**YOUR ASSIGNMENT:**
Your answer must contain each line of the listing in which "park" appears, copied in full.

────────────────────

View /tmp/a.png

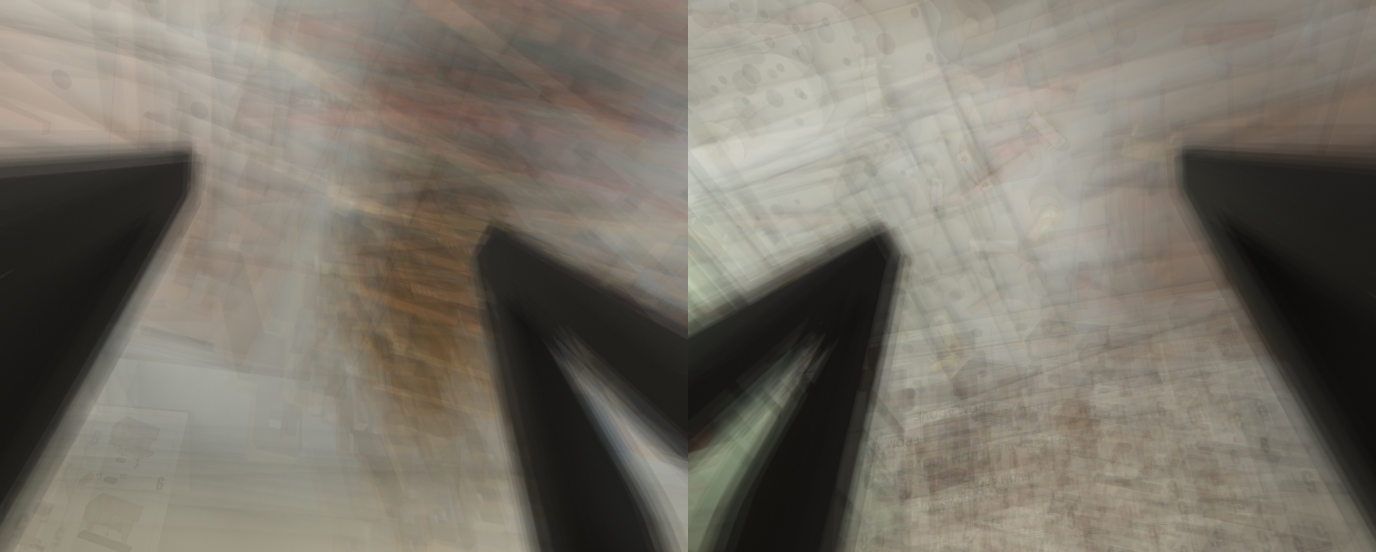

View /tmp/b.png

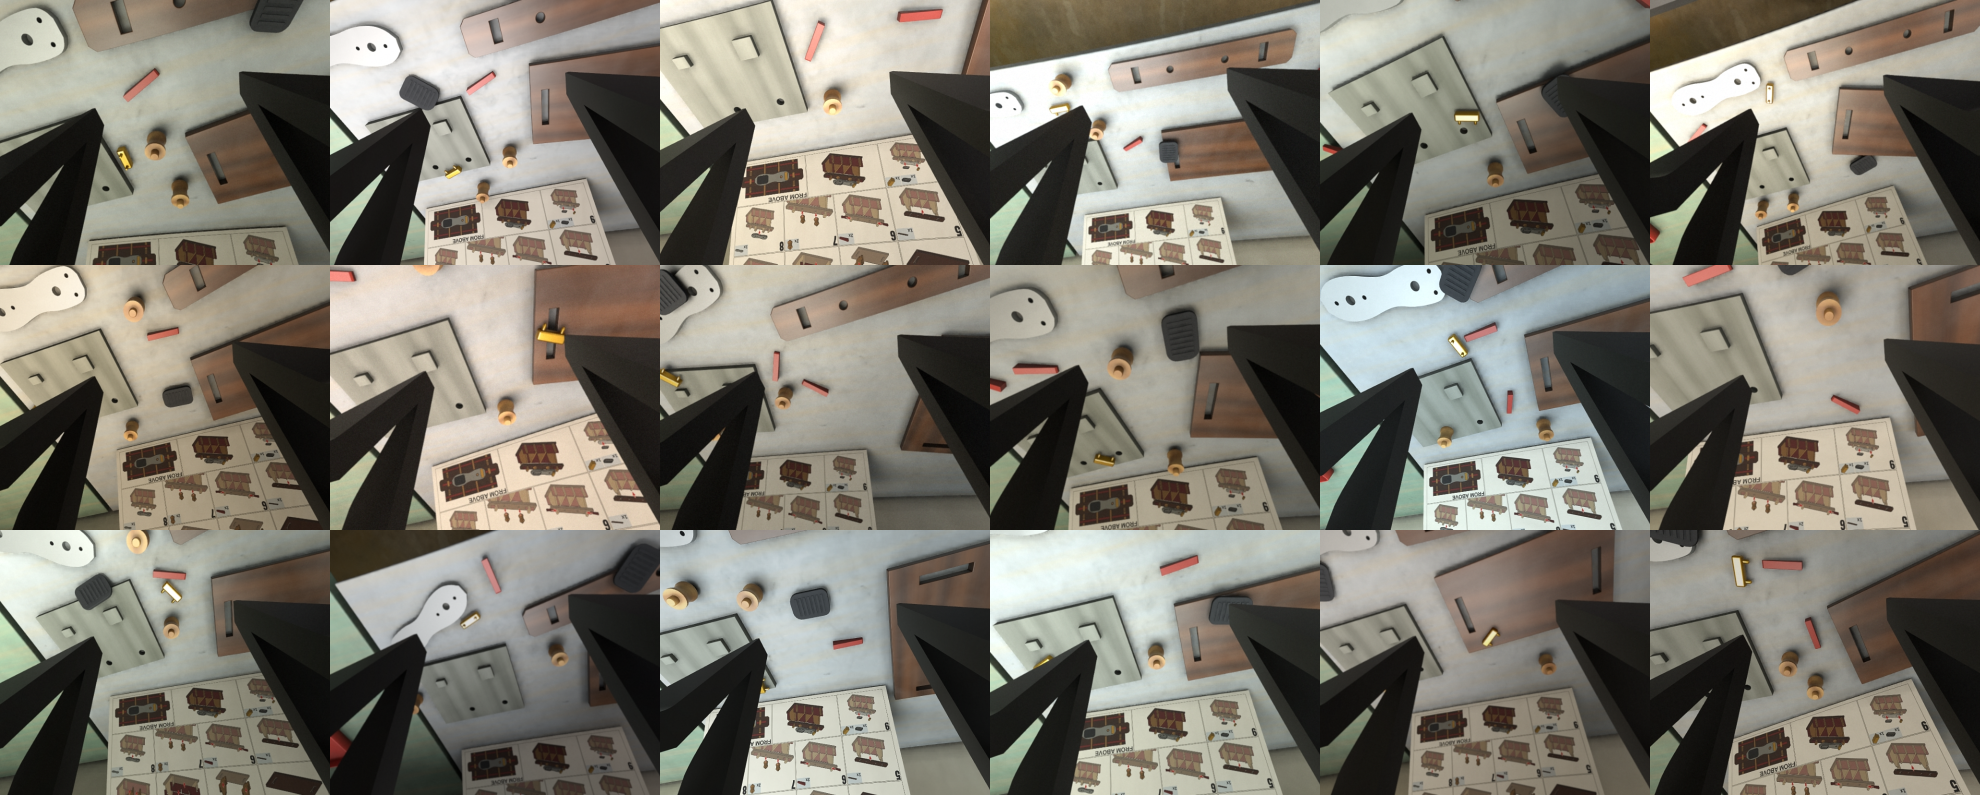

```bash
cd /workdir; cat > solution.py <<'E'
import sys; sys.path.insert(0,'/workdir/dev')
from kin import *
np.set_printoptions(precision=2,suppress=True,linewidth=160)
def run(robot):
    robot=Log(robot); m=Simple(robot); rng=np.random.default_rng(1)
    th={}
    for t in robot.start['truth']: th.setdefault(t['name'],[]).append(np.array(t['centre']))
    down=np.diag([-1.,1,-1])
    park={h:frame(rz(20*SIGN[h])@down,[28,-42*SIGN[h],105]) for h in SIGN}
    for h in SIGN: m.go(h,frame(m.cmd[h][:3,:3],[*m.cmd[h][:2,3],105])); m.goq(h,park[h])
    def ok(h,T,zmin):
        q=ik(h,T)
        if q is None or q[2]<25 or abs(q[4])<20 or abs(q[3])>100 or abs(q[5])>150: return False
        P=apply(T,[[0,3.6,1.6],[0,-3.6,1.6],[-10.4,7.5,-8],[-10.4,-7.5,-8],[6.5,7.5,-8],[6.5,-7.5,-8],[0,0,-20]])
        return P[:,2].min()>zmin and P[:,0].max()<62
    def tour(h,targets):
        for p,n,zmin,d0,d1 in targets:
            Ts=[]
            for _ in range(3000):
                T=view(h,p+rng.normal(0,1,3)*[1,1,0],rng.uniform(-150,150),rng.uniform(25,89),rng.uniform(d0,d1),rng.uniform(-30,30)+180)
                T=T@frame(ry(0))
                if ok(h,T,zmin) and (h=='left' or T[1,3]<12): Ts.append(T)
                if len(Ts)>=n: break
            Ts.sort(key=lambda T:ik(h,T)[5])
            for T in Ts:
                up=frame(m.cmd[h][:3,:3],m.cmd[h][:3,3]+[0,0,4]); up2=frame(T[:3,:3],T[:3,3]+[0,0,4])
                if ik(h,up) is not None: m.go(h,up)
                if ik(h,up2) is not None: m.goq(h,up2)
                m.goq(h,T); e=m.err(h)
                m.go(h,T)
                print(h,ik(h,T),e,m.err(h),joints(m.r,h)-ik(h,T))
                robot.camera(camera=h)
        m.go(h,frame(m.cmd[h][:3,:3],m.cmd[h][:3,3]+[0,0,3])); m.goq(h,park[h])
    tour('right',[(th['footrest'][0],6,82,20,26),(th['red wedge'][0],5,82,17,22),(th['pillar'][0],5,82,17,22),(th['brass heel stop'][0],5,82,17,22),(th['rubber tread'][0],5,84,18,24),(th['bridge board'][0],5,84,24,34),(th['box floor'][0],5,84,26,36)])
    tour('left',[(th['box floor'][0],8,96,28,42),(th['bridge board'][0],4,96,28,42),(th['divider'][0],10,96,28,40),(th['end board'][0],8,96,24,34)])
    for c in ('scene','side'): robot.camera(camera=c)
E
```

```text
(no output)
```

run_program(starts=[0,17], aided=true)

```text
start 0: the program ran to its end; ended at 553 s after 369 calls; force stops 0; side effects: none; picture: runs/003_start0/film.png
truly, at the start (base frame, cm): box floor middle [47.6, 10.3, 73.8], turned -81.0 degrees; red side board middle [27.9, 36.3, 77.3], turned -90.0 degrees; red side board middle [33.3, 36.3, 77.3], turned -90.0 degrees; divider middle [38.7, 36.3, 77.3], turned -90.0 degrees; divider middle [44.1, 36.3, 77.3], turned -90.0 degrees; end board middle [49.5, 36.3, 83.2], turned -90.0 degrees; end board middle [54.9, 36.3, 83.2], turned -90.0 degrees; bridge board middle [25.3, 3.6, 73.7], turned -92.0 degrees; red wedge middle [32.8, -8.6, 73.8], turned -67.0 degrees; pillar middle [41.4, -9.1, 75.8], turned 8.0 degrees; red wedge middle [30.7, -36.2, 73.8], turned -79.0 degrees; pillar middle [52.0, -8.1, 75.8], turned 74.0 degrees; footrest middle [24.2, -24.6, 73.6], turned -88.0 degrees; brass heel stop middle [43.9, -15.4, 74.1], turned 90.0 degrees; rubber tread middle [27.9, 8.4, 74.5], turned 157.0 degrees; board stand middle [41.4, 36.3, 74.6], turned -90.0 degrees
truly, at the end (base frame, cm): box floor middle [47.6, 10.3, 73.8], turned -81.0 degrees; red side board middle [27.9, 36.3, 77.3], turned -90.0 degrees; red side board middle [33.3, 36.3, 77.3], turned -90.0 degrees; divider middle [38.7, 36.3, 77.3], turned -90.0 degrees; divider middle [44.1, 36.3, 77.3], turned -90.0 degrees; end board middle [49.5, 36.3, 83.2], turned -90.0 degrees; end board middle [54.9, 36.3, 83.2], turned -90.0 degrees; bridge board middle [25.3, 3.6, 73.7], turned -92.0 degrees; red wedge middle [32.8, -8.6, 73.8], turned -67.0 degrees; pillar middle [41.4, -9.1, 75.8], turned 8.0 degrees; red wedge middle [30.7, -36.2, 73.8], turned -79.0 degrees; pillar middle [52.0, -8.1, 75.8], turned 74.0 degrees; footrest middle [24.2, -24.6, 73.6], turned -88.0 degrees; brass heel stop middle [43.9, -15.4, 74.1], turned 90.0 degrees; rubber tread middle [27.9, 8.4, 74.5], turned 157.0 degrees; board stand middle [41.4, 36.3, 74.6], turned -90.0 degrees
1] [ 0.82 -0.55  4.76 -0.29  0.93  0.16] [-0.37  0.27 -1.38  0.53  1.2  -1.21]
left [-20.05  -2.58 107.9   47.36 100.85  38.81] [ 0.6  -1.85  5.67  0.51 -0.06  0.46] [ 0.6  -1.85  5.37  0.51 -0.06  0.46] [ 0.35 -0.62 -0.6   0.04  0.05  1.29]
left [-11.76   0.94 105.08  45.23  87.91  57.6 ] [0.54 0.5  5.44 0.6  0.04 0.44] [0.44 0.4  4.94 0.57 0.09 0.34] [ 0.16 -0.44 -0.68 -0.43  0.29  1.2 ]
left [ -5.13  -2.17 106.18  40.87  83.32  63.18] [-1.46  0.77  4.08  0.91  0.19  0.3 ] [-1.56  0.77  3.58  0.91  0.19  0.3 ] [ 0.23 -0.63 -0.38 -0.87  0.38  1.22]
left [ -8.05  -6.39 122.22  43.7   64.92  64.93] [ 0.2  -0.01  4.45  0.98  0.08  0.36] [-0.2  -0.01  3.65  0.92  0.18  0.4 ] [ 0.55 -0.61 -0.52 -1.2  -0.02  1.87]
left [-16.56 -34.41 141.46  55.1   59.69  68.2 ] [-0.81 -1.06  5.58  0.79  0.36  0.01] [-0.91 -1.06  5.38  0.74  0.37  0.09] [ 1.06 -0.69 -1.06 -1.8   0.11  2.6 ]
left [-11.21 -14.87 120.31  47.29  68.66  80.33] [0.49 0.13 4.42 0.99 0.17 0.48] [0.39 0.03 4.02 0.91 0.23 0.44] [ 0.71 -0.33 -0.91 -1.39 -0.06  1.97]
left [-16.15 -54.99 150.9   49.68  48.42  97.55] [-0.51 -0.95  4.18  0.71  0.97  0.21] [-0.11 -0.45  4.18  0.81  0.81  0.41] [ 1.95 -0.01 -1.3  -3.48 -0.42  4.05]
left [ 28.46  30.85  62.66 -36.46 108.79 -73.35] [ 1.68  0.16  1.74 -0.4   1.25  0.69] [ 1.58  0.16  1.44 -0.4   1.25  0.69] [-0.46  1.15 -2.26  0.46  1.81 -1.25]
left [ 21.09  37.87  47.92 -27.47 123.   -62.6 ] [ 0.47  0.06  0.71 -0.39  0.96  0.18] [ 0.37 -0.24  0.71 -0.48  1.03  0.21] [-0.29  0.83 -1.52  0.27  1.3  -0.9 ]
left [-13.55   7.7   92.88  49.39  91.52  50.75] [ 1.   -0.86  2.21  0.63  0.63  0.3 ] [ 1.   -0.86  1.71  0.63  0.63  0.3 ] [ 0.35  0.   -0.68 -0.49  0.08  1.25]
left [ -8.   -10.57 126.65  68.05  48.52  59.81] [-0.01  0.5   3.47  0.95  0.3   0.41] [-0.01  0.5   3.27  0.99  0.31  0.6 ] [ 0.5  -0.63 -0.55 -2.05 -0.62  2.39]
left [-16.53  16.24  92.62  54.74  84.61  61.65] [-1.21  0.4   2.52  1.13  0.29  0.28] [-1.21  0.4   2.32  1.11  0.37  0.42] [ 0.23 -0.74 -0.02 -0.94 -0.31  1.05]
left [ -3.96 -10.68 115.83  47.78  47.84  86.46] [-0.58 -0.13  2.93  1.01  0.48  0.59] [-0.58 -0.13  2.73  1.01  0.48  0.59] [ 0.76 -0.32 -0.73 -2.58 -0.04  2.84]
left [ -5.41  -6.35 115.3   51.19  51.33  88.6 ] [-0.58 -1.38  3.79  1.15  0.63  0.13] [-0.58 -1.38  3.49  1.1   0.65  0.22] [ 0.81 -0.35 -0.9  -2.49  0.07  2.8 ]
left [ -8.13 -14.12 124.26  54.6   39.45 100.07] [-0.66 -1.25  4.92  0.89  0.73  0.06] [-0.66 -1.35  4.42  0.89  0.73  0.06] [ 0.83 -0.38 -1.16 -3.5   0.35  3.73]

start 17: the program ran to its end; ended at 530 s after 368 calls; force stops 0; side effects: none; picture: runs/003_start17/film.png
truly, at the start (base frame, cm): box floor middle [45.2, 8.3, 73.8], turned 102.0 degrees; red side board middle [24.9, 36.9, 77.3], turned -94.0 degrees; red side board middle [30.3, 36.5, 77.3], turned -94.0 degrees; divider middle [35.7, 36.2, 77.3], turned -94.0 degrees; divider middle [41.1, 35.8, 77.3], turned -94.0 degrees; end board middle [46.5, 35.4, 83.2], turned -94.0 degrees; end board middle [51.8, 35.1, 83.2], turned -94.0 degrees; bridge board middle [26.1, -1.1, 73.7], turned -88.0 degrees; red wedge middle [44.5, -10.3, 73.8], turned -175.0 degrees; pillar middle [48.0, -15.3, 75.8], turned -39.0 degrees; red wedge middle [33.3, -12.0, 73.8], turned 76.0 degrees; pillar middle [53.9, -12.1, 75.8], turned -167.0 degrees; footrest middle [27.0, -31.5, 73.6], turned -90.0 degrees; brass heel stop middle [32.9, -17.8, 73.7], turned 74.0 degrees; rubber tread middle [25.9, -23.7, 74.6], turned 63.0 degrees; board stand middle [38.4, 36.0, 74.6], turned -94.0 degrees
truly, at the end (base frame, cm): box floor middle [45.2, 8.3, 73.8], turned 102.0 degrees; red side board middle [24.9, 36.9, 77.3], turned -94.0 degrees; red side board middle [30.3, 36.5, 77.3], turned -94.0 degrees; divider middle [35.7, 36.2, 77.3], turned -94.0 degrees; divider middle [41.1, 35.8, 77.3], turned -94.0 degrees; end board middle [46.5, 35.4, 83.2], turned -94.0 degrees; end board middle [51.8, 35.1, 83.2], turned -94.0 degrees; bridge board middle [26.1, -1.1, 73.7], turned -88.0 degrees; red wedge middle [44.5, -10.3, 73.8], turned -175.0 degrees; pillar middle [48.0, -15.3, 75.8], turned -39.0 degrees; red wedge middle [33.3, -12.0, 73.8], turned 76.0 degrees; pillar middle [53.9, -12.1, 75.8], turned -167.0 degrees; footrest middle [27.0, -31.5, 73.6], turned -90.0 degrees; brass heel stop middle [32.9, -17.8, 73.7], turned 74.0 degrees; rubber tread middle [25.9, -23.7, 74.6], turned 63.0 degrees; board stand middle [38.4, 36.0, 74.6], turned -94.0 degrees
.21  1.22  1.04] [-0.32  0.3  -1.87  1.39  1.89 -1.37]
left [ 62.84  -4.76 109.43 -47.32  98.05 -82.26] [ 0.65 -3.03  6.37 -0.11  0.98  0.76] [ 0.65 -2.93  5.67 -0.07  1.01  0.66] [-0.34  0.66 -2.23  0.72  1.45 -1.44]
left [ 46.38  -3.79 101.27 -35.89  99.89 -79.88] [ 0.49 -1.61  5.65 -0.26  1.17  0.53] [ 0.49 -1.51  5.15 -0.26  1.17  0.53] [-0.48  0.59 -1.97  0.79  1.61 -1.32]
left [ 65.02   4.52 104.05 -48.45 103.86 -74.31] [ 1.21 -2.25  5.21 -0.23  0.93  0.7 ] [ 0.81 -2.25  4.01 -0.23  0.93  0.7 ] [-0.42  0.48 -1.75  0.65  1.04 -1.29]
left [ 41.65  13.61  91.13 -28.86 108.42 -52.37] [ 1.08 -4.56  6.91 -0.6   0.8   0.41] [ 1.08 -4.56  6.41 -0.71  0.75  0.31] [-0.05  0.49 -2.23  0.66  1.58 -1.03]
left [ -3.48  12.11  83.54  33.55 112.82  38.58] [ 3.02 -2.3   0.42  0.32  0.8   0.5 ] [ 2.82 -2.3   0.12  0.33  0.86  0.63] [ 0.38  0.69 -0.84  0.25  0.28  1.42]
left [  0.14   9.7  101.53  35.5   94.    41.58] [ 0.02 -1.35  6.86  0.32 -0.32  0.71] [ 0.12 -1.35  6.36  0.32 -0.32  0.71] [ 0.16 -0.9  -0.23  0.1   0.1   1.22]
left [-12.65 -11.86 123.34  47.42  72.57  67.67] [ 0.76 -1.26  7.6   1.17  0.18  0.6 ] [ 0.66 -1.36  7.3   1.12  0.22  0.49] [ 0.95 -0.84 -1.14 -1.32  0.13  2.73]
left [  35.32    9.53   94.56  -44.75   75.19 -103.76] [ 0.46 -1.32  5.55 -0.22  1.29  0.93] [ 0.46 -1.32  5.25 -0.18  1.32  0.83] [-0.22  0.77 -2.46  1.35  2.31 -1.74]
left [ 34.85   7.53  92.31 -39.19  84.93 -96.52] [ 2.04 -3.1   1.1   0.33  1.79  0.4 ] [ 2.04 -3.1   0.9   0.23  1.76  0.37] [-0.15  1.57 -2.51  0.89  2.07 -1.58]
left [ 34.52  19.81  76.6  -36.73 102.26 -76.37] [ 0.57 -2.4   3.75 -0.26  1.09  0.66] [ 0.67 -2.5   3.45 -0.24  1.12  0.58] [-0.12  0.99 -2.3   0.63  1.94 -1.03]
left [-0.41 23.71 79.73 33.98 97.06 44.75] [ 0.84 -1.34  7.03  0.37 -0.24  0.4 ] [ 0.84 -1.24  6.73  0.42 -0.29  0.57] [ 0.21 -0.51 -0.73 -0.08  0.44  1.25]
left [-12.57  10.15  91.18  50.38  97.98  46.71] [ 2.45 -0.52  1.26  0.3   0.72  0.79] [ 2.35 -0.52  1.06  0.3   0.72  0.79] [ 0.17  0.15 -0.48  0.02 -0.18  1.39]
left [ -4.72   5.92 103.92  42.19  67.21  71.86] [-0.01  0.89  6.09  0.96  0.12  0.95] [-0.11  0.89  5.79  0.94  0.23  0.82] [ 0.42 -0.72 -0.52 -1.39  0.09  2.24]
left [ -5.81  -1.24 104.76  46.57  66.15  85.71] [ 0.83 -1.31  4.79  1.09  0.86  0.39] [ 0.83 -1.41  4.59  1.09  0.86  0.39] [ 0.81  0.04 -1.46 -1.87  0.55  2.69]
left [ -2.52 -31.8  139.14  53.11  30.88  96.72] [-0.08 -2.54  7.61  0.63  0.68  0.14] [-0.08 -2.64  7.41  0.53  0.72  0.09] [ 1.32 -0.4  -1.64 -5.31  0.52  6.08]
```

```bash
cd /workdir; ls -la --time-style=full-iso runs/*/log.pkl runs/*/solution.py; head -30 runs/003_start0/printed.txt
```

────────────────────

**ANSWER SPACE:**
    park={h:frame(rz(20*SIGN[h])@down,[28,-42*SIGN[h],105]) for h in SIGN}
    for h in SIGN: m.go(h,frame(m.cmd[h][:3,:3],[*m.cmd[h][:2,3],105])); m.goq(h,park[h])
        m.go(h,frame(m.cmd[h][:3,:3],m.cmd[h][:3,3]+[0,0,3])); m.goq(h,park[h])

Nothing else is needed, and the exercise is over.